Malgré une crise financière hors du commun en 2008 et malgré l'effondrement de la croissance en 2009 et 2010, nous avons su voter des réformes structurelles pour affronter l'avenir la tête haute.

Je pense ici à la réforme des retraites et celle des régimes spéciaux. Je pense au non-remplacement d'un fonctionnaire sur deux partants à la retraite. Mais je pense également à l'instauration du service minimum dans les transports et à l'école, ou encore à l'autonomie des universités. Réformes qui nous ont permis de réduire nos déficits sans fragiliser la qualité des services publics.

Concernant la compétitivité des entreprises, nous avons supprimé la taxe professionnelle et créé le crédit impôt recherche. Nous avons créé une banque de l'industrie chargée d'aider toutes les entreprises et en particulier les PME. Le coût du travail s'est vu réduit pour les entreprises et le chômage pour les jeunes a été largement affaibli grâce à l'incitation à l'alternance ou l'exonération de charges à l'embauche d'un jeune par une TPE. Enfin, je n'oublie pas le système suicidaire des 35h pour les entreprises qui a été assoupli.

Du côté social, nous avons revalorisé les minima sociaux de 25% (allocation adulte handicapé (AAH), minimum vieillesse). J'ajoute que nous avons mis en place des mesures pour lutter contre les fraudes sociales et ainsi préserver notre système social et de santé.

J'en viens maintenant à la sécurité. Beaucoup a été fait dans ce domaine également avec notamment l'instauration des peines planchers.

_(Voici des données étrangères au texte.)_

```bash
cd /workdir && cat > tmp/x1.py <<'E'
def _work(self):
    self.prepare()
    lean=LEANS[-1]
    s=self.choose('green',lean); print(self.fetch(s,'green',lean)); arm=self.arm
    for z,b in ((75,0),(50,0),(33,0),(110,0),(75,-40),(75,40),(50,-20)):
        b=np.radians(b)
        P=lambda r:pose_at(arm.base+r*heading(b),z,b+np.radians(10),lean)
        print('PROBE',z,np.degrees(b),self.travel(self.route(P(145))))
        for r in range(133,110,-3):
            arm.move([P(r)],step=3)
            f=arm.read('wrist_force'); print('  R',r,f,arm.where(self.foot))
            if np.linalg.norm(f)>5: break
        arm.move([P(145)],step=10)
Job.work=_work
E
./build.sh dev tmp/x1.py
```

Afin de préserver notre modèle républicain et laïc, nous avons fait passer l'interdiction du port de la burqa dans les lieux publics.

La lutte contre l'immigration illégale a été consolidée avec 30 000 immigrés clandestins reconduits à la frontière tous les ans.

Nous avons bien sûr voté toutes ces mesures dans un souci de réduire la dette publique. Les mesures anti-déficit décidées au Parlement permettront un retour à l'équilibre des finances en 2016.

C'est donc dans ce contexte de difficulté économique, politique et financière que nous avons voté toutes ces mesures chargées de sens et d'espoir. C'est donc avec émotion que la session parlementaire s'est achevée mardi, tournée vers l'avenir.